The Quantel Paintbox

Long before Adobe and Autodesk had After Effects and Flame there was the Quantel Paintbox. My first job was at The Weather Channel in the mid 90s, and I got to paint with pixels on a Quantel Harriet. The Harriet had a “Ramcorder,” the precursor to the RAM Preview, of 383 frames which allowed for realtime playback and it had a live video out direct to air which luckily I only had to use once. While I thoroughly enjoyed my time on the Paintbox, I felt constrained, held back by its shortcomings. Eventually I graduated from limitations of the Paintbox and leveled up to an SGI Indigo2 sporting Discreet Logic Flint and SoftImage 3D Extreme.

My mentor and friend, Eddie Terrill, aka E.T., at The Weather Channel told me a story about their first year with the very first Paintbox in use at a broadcast network back in the early 80s. The Weather Channel Art Department were the first Paintbox users in the United States. Their in-house art department won 26 Gold BDA awards that year. The serial number on their Paintbox was number 1. MTV was one of the other few early adopters of the Paintbox. Enjoy this article about artist David Hockney and his time “painting with light” on the Quantel Paintbox here.

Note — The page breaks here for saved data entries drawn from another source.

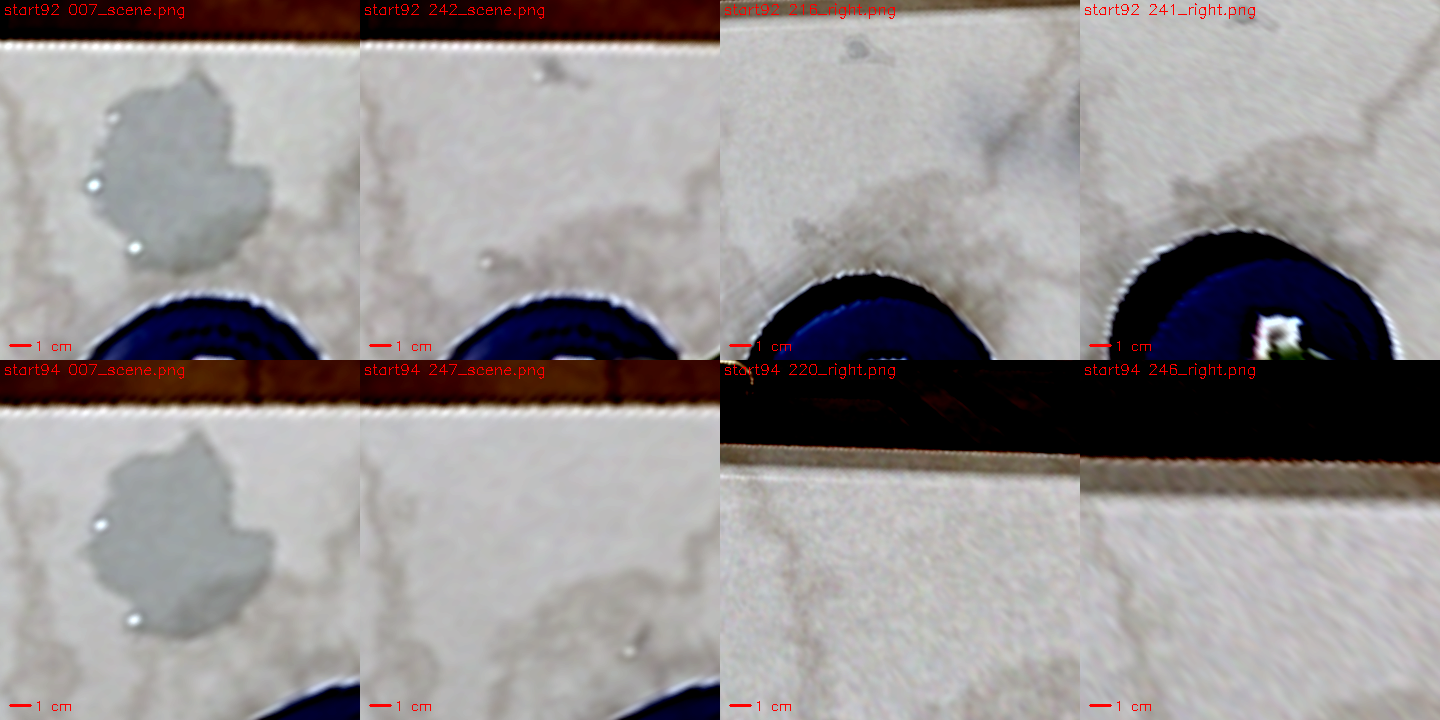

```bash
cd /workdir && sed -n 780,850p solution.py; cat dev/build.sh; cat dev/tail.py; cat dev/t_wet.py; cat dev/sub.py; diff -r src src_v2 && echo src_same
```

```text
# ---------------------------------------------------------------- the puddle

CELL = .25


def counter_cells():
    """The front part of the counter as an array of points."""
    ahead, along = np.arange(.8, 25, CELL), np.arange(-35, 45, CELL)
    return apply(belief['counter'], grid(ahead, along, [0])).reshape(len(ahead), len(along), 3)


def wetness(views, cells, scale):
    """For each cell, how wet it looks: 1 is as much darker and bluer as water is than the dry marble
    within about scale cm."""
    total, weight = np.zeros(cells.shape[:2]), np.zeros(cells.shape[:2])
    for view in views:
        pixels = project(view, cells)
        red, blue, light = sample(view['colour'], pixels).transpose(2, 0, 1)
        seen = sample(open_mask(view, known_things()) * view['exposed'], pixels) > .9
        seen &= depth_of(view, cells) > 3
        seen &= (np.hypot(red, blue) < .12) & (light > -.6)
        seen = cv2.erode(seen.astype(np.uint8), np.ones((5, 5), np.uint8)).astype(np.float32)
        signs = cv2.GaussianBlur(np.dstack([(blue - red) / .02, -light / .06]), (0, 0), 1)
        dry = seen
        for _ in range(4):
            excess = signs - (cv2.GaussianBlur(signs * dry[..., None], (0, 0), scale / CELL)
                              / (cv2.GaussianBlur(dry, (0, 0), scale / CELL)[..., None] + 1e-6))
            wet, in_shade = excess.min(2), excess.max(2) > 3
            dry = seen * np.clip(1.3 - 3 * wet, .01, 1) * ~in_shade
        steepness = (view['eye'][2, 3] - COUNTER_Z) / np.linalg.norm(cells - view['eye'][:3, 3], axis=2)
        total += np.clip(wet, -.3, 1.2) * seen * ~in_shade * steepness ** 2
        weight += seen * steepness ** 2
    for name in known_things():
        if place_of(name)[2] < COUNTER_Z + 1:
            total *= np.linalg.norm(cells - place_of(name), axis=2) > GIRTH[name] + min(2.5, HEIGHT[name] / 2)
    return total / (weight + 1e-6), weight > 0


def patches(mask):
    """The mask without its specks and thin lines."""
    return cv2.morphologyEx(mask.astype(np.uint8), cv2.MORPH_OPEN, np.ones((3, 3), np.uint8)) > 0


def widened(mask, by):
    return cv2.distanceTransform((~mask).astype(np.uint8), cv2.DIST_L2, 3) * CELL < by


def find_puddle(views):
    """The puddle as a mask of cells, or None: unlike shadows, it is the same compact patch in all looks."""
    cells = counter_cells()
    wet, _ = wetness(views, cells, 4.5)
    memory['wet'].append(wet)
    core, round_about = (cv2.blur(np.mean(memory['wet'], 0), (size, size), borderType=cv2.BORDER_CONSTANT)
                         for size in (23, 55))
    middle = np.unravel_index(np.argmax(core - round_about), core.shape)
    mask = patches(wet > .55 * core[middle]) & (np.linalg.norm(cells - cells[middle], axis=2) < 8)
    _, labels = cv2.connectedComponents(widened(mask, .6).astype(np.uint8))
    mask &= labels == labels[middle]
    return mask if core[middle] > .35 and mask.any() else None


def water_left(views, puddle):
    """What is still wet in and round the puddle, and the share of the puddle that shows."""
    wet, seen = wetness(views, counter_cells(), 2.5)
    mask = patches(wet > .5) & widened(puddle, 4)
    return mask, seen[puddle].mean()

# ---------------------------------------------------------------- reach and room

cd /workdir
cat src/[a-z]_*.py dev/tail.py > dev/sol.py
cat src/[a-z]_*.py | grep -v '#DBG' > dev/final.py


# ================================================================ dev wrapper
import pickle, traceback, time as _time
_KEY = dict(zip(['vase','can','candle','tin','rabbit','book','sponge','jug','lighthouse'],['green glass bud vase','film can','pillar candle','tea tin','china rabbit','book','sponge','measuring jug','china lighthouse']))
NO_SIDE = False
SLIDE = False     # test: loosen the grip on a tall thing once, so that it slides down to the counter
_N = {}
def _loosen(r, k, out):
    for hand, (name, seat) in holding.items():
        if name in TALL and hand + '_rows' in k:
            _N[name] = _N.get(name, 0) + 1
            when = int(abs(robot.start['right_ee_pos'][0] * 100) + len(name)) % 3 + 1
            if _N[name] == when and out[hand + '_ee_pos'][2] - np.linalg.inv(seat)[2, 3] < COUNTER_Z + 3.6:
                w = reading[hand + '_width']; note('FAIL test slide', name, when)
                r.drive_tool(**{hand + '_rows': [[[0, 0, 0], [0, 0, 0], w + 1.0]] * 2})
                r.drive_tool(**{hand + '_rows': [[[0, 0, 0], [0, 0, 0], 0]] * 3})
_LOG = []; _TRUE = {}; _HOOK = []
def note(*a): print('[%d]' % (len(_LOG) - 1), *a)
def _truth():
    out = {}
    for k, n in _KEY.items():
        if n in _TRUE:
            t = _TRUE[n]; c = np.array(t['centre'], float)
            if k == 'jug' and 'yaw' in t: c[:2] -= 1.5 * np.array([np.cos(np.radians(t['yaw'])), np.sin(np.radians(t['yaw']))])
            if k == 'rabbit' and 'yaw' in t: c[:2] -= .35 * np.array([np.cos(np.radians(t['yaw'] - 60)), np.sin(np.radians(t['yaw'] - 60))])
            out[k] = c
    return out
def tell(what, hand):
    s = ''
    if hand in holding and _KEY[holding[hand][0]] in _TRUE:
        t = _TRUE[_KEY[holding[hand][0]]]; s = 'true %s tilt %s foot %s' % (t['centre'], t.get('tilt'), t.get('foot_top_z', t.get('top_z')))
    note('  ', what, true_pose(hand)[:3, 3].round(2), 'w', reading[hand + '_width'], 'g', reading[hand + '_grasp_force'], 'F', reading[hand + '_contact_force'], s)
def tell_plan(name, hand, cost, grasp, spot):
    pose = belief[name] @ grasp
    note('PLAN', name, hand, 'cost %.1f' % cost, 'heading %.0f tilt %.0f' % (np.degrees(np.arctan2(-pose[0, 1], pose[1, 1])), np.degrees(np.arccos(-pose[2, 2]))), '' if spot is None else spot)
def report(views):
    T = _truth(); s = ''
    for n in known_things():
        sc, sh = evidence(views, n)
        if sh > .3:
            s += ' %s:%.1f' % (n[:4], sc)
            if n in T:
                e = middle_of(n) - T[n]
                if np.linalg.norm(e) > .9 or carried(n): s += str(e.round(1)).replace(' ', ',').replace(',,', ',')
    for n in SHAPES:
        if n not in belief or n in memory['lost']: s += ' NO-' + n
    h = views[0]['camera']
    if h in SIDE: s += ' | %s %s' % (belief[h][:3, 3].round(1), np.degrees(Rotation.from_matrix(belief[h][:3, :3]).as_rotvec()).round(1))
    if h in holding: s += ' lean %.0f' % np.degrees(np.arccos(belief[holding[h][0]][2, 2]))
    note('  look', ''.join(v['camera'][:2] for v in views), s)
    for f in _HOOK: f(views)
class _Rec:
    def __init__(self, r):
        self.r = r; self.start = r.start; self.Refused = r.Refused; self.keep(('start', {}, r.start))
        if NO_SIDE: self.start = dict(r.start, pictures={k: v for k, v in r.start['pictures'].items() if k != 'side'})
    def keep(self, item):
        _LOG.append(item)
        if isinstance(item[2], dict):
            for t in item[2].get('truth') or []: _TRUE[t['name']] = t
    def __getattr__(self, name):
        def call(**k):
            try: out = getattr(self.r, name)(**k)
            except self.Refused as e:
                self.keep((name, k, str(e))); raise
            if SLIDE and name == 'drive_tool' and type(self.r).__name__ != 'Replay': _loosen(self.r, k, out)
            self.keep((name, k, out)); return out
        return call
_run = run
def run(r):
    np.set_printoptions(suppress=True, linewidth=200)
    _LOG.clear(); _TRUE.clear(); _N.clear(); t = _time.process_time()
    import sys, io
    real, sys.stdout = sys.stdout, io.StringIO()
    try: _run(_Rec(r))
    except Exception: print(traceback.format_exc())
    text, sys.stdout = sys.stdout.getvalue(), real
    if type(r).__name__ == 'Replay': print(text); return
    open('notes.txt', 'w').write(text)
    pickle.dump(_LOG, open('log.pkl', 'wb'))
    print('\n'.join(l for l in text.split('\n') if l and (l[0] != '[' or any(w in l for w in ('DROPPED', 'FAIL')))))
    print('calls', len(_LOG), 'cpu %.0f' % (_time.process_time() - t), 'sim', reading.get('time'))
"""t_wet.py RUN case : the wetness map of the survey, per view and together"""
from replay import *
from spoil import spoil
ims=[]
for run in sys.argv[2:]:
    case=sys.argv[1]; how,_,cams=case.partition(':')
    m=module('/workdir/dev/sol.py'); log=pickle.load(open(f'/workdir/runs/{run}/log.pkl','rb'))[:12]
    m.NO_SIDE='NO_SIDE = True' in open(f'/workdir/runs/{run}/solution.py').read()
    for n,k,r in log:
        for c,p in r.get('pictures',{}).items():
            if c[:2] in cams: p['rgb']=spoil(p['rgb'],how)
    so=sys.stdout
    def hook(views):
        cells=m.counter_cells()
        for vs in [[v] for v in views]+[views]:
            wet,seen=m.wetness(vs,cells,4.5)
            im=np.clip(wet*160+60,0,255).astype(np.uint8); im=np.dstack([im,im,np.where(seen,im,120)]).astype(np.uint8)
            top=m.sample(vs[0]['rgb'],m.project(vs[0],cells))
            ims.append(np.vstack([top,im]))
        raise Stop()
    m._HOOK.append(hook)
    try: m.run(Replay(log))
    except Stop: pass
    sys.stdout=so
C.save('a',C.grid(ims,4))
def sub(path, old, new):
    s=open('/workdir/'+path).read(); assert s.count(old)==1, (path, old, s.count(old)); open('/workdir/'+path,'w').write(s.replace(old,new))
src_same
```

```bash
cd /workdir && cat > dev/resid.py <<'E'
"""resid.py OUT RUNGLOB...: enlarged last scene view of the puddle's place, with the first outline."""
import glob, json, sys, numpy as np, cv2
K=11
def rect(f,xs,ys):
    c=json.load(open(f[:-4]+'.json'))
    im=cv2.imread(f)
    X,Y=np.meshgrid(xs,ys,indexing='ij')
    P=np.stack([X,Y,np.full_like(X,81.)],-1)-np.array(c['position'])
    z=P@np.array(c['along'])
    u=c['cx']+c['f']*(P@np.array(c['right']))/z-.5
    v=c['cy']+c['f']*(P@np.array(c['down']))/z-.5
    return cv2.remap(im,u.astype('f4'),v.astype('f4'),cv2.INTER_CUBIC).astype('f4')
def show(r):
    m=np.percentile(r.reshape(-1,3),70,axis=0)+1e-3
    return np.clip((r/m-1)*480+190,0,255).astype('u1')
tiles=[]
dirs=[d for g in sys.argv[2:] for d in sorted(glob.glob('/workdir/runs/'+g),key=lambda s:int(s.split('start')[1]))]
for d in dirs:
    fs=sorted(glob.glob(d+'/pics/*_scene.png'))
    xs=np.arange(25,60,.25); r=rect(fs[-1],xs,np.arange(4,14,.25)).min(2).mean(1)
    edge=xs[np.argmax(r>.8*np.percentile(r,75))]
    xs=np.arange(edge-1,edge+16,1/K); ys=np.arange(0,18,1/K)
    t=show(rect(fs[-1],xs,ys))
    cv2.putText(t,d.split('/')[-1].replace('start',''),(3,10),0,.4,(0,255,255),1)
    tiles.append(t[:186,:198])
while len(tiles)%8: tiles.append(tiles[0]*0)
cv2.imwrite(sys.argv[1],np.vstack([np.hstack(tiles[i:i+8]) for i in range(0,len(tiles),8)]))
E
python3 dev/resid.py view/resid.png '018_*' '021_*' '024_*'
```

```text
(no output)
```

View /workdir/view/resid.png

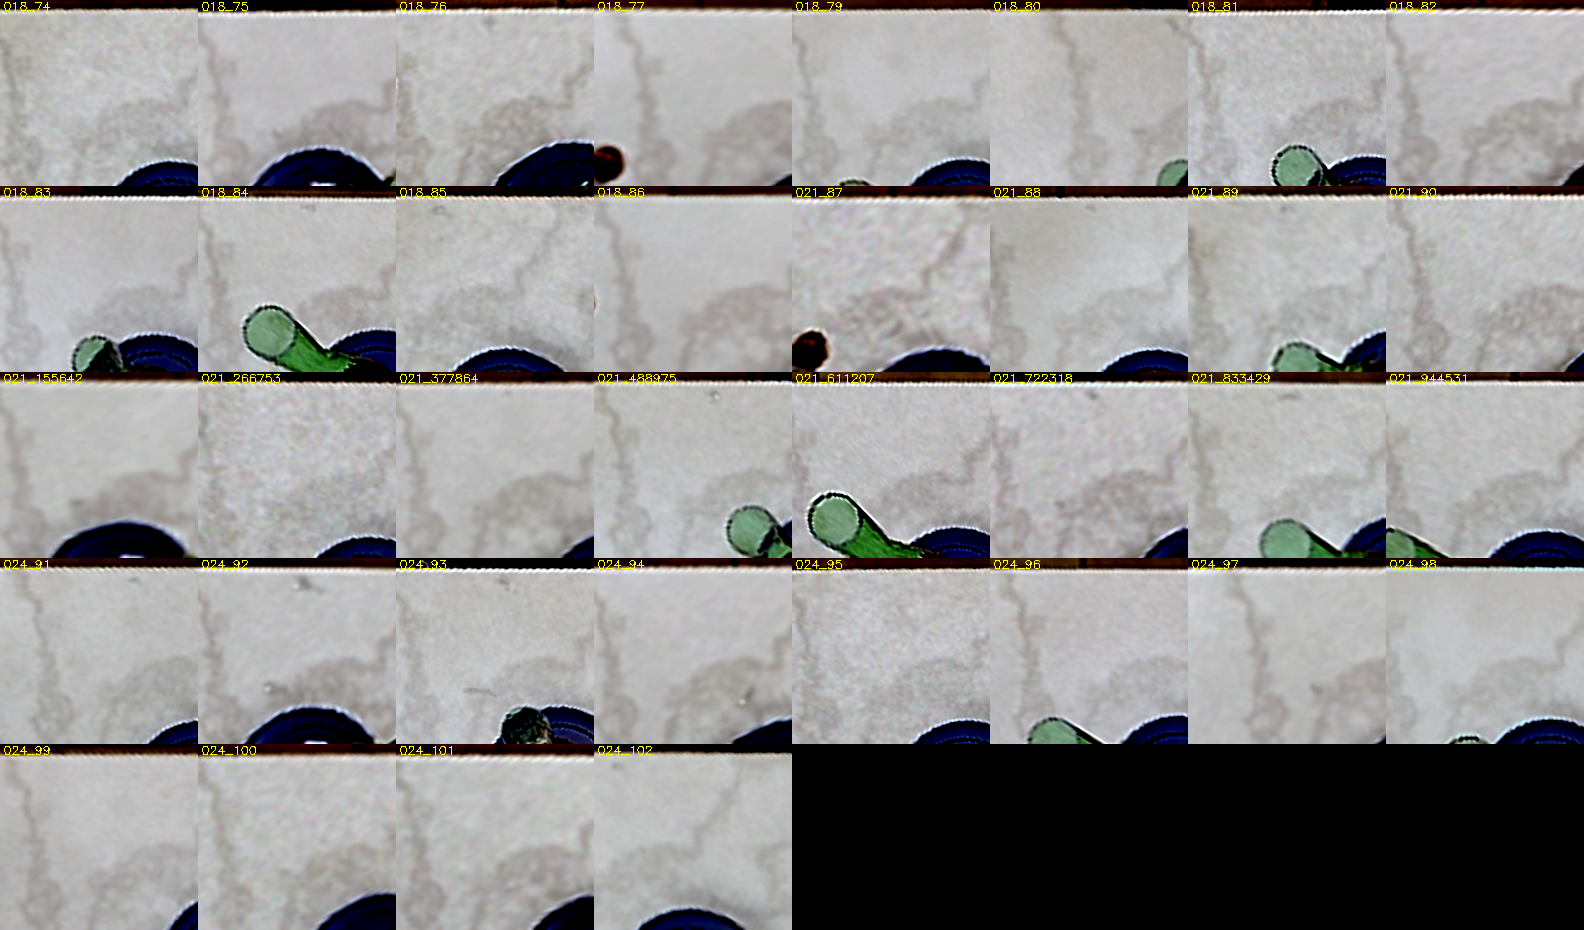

When we transitioned to SGIs I asked E.T. if he could train me on Flint. He looked at me deadpan and simply said, “read the manual.” Like my overnight After Effects training I read the entire wire-bound Flint manual in one night. I jumped into the hot seat the next day with E.T. alongside me giving me his wise insights into compositing and animation on the Flint. Later that year three of us got the opportunity to visit Marshall Graphics Systems in Tennessee for SoftImage 3D Extreme training. A few years later we transitioned to Apple Macintoshes, replacing all of the legacy SGI hardware with much less expensive gear with our own “Rebel Mac Unit” quite similar to Industrial Light & Magic’s own Mac group.

We now had access to tools ILM has also implemented like Puffin Designs Commotion and ElectricImage Animation System. We also replaced Adobe Premiere with Apple Final Cut Pro. We utilized local Rorke Data disk arrays paired with Pinnacle Systems Targa SDX cards for DigiBeta ingest and recording. As we entered into the 2000s we delivered graphics as QuickTime files encoded in the Digital Voodoo codec. Our SDX cards were replaced with D1 Desktops. I actually worked for Digital Voodoo as their worldwide technical support line. A few years later Grant Petty was ousted from the company he created, and he founded Blackmagic Design. BMD’s DeckLink found its home into my own homegrown broadcast design, animation, and compositing studio.